Speed and lightning-fast decision-making translate into vehicular athleticism

In late October, Cosmic became “iBP Cosmic,” picking up Rocket League’s biggest-ever endorsement deal. The saga behind Rocket League, however, began long before its little-known predecessor, Supersonic Acrobatic Rocket-Powered Battle Carshit the PlayStation Network in 2008. Hagewood got his start by designing a vehicle mod for Epic Games’ popular multiplayer first-person shooter Unreal Tournament 2003. Epic then approached him to design the marquee feature of UT2004, a multiplayer mode called Onslaught that focused on—as the announcer liked to say in a deep, gravelly voice—“vehicular manslaughter.” Aspects of Onslaught are everywhere in Rocket League, from the tight yet “floaty” handling of the cars themselves to the way the ball explodes gratuitously every time a player scores a goal.

“That’s my style. I like big explosions,” Hagewood said. “Maybe it’s the Michael Bay-style of making games. “I love that kind of short, quick, very visceral kind of gameplay,” he continued. “And that’s exactly what you see in Rocket League. We pulled a lot of that same kind of style forward.” It might seem paradoxical to find this kind of “maximalism” in a minimalist game. But that might also be the point.

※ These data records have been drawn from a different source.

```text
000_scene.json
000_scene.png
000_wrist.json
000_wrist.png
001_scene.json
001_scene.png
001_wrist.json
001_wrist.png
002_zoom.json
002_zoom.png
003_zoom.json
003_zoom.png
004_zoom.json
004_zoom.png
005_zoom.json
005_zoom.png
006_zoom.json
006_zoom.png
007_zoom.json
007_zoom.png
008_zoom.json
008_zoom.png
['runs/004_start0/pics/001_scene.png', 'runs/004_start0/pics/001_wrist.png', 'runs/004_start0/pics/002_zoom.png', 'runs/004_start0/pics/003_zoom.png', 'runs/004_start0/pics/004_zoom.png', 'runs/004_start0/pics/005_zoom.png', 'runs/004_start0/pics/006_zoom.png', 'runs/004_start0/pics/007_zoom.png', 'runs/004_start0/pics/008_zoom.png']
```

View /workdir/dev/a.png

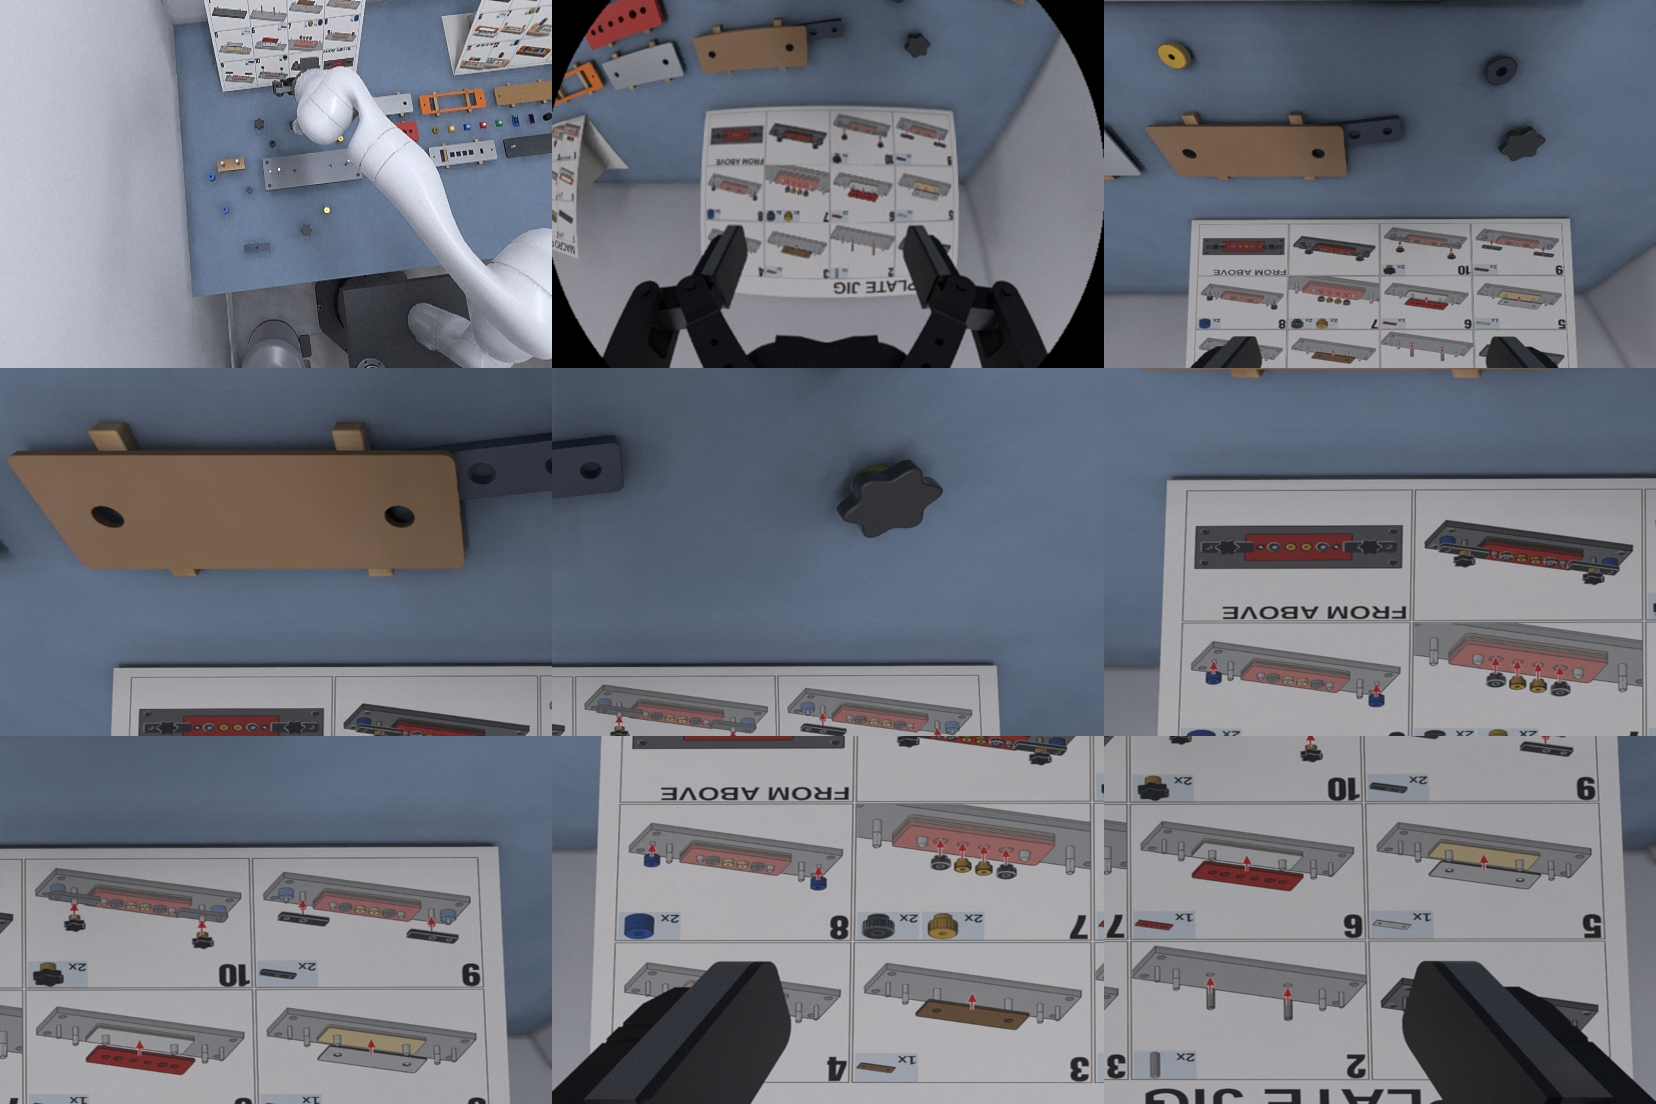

Since its release, Rocket League has shaken up the esports world by delivering a very different vision of what the term “esports” means to most players: Something that feels, looks and plays like a physical sport but is amped up to the extreme. Only time will tell whether the game can grow while retaining the simplicity that makes it so distinct. But one thing is for sure: gamers and spectators can expect to see similar games on the market in the future.